Storm Shadow, le mercenaire : Le personnage préféré des fans. Son arrivée dans la série de comics a créé un numéro mémorable, dépourvu de dialogues, mais puissant dans sa mise en scène. Ancien frère d’armes de Snake Eyes, il est sans cesse tiraillé entre les deux clans.

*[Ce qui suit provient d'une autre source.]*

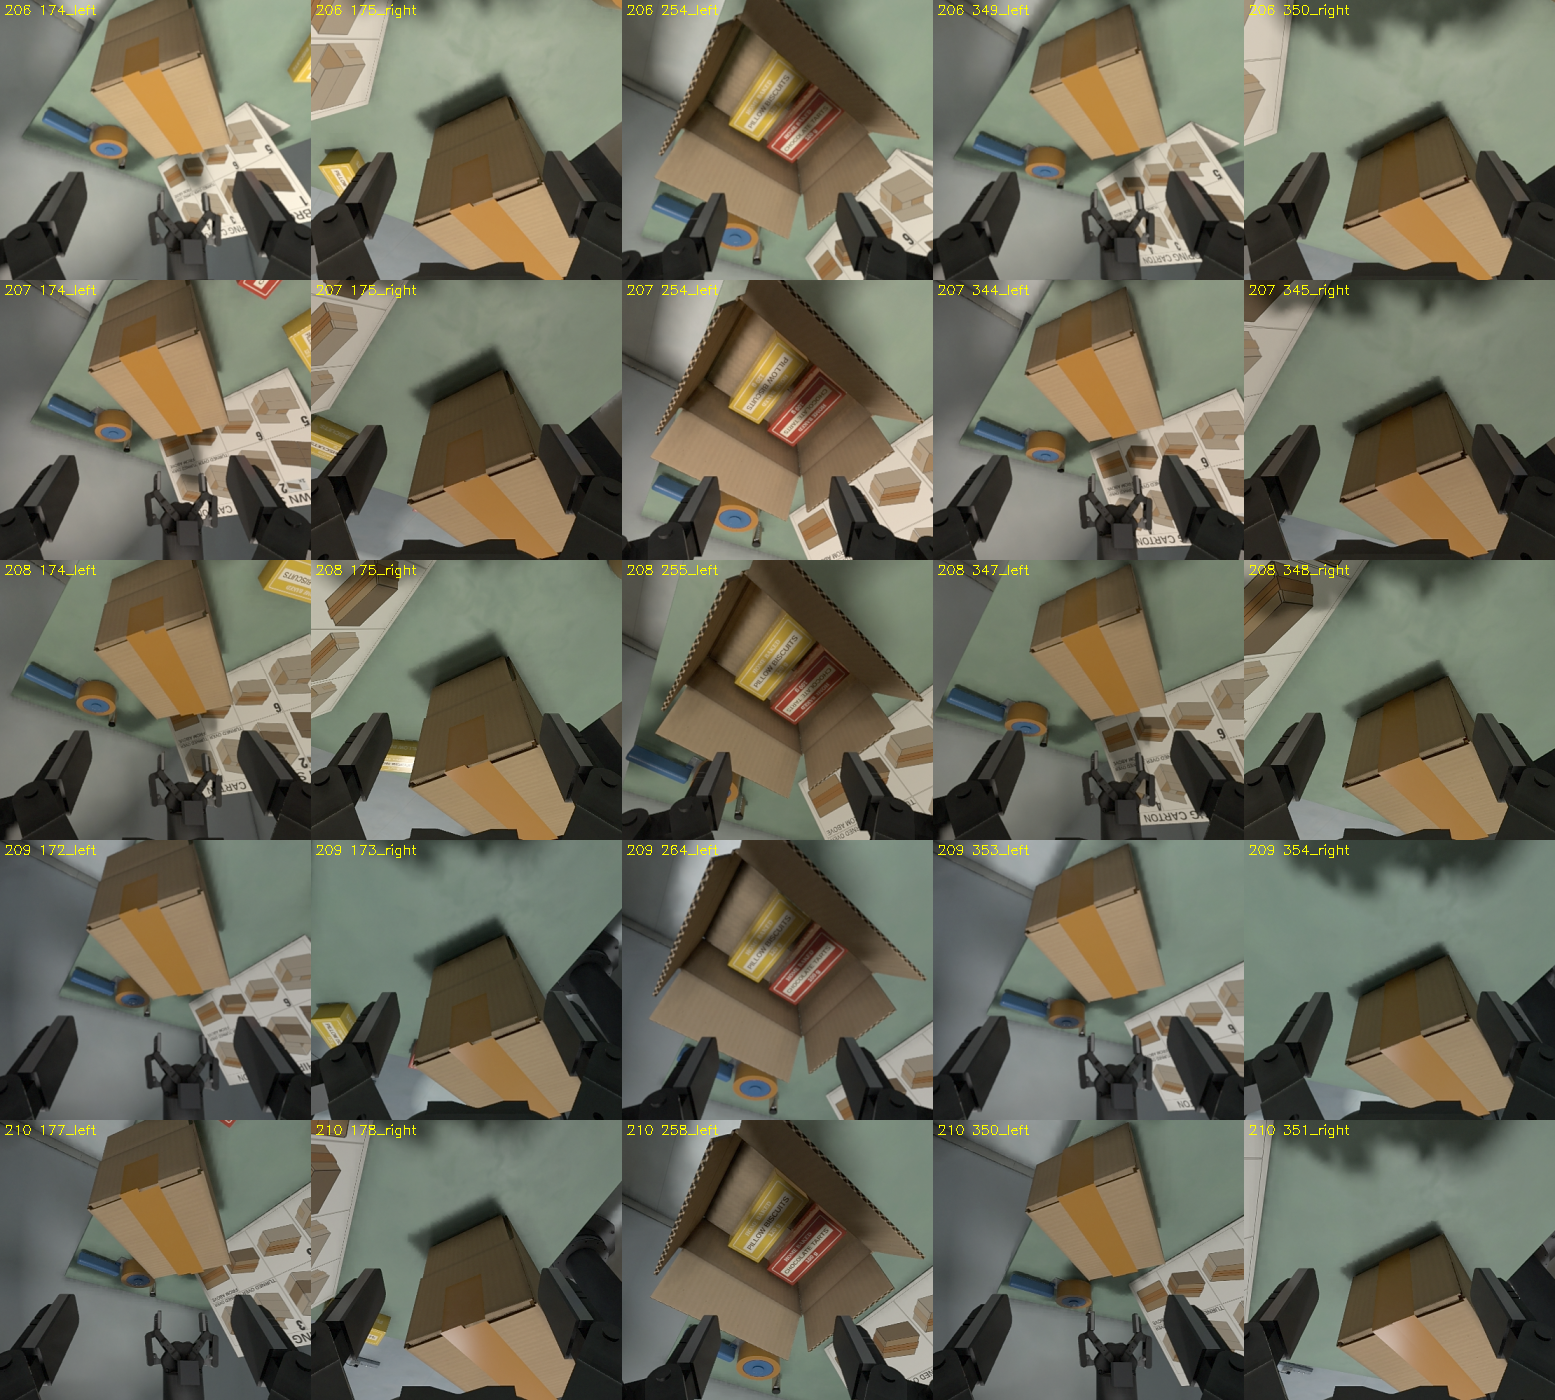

Dans le civil : le bad boy classe Lee Byung-Hun du Bon, La Brute et le Cinglé s’est déjà importé aux Etats Unis et amène son savoir-faire en matière d’arts martiaux. Avec pour partenaire Ray Park, les séquences de duels de sabres sont assurées.

 


 

 

  

 

Les copains de Stephen Sommers : le réalisateur a ses supporters et ses fidèles. Les anciens héros de la Momie feront quelques apparitions. On pourra apercevoir Brendan Fraser lors d’une séquence dans un camp et Arnold Vosloo sera Zartan, un expert en déguisements pour Destro.

 



 

  

 

Bien sûr ce film servira à créer une autre ligne de jouets et montre que les américains ne peuvent s’empêcher de jouer aux gendarmes du monde (une partie des scènes se passe à Paris, on va rigoler). Mais le côté superhéros devrait effacer le premier rôle des GI de combattre le terrorisme et mettre plus en avant leur mythologie oubliée pour assurer un honnête divertissement sans ambiguïté.